Faz três anos que o Mario se separou. Logo que aconteceu, alguém falou pra ele que a dor da saudade não duraria mais que um ano. Era só vencer um calendário inteiro e passar por todas as datas comemorativas, que tudo ficaria bem. E desde então já se passaram três natais, três reveillons, e tudo três vezes, e o Mario segue em direção ao seu quarto aniversário sem a Lílian, e ainda com a mesma saudade enorme e pesada, a qual ele compara com um dinossauro, um certo tipo de amigo imaginário jurássico que não se extingue para lhe fazer companhia.
A Lílian já estava com outro, um professor que ela conheceu na internet.

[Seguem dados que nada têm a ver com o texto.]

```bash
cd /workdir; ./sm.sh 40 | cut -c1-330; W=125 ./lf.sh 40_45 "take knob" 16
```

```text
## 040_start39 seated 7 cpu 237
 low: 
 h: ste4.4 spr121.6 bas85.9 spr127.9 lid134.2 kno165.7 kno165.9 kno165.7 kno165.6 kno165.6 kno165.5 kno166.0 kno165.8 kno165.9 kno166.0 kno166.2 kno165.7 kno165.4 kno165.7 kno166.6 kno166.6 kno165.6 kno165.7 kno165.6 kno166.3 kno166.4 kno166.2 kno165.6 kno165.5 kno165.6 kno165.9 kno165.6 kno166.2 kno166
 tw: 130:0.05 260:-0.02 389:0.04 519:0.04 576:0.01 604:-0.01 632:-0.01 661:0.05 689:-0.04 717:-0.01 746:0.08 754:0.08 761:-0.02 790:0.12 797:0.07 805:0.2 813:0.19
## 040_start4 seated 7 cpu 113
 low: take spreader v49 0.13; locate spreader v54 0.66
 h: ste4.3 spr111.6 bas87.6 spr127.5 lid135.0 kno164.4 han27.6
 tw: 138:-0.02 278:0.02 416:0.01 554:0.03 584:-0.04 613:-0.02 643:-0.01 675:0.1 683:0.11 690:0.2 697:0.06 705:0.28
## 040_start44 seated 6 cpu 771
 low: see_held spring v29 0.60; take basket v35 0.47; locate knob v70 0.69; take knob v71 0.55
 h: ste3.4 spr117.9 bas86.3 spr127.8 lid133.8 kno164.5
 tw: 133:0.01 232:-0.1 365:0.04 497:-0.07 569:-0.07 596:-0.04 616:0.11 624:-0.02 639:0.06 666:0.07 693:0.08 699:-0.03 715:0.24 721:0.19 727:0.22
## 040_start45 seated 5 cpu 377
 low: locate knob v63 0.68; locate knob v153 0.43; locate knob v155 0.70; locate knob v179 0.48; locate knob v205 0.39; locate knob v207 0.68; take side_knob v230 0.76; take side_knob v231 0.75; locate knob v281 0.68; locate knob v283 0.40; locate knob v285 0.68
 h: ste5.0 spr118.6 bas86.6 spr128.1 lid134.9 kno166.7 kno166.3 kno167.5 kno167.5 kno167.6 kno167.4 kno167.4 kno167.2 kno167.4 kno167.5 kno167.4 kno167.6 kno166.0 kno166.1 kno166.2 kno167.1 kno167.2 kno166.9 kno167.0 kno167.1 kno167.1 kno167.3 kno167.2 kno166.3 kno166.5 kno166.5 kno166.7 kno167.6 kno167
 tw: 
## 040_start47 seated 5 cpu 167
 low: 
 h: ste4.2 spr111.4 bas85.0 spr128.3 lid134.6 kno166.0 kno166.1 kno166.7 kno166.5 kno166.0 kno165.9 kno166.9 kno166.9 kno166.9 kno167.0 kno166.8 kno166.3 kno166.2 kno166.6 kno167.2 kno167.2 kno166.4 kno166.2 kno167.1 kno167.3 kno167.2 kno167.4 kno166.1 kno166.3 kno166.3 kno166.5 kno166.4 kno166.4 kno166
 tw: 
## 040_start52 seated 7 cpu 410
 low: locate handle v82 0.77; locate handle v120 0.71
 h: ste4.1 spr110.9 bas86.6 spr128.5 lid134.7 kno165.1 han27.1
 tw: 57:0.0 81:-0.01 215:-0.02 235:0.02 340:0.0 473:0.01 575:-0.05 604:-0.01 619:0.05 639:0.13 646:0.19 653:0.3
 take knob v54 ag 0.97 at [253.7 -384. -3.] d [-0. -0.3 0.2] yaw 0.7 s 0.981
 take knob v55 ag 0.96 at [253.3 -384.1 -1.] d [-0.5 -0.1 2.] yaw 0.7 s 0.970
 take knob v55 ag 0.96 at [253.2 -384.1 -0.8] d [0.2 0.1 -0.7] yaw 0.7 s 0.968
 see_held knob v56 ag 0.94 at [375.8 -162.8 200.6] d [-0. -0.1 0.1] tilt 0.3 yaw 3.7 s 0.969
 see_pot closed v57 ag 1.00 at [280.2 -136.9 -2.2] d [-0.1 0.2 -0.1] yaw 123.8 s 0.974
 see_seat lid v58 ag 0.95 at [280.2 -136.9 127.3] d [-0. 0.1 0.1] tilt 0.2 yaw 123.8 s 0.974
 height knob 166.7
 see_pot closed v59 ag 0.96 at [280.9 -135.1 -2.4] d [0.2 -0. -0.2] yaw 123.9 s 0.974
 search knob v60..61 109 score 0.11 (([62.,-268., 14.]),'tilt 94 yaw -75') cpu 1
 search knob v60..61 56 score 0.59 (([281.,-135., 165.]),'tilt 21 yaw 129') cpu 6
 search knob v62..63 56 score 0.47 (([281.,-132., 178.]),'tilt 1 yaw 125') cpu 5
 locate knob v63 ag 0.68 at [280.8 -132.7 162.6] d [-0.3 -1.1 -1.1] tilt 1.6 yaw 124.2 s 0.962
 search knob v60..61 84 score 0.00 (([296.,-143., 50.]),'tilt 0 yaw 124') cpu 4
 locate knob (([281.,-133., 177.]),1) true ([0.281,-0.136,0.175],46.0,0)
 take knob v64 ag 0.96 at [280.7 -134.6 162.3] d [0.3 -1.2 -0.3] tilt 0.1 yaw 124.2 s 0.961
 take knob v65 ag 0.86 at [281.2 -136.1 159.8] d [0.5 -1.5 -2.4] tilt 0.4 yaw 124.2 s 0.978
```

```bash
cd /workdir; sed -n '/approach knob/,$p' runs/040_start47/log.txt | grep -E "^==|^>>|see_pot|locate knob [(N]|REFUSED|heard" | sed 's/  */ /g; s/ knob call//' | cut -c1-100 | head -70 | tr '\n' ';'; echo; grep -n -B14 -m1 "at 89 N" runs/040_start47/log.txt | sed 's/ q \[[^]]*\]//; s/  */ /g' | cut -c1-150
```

A Lílian sempre se queixava da superficialidade do Mario, de que ele não saía da revista Placar. Ela foi uma presa fácil para o professor munido de citações literárias e de poesias do Neruda decoradas estrategicamente. A Lílian achou isso o máximo, e está até hoje com ele. De vez em quando ela liga pro Mario pra saber se ele está bem, se fez a revisão no urologista, se encontrou alguém. Na verdade ela adora fazer ciúme para o professor, dizer que o Mario está a disposição dela e assim alimentar a intenção dele na viagem das poesias do Neruda.
Nos aniversários e natais era certo, ela sempre ligava. Era a melhor parte do dia para o Mario. Nestas ocasiões ele procurava encontrar pessoas e ir à lugares animados, mas era sempre a ligação da Lílian que provocava a maior emoção.
Estava chegando o seu aniversário. Ele se preparou para receber a ligação de Lílian e aproveitar para mostrar pra ela a poesia de oito versos que escreveu, num esforço danado, sobre o que seria amar a ausência de alguém, algo mais ou menos assim. Desta vez, ele teria coragem.
Chegou. Mario acordou checando o telefone. Olhava para ele o tempo todo no escritório e nada, com a poesia lá na carteira. Mario saiu para o happy hour com os amigos achando uma ótima ideia atender o telefone em um lugar bem barulhento. O tempo passou e os amigos foram deixando o lugar, um a um. Mario voltou pra casa sozinho, com o telefone e um resto de bolo na mão. Por sorte e por conta das cervejas que tomara, dormiu no final do jogo de uns times que ele não dava a mínima.
No outro dia acordou mais cedo do que o de costume, abriu os olhos já com o celular na mão. Nenhuma ligação perdida, nenhuma mensagem. No quarto, apenas o dinossauro, um pouco maior, um ano mais velho.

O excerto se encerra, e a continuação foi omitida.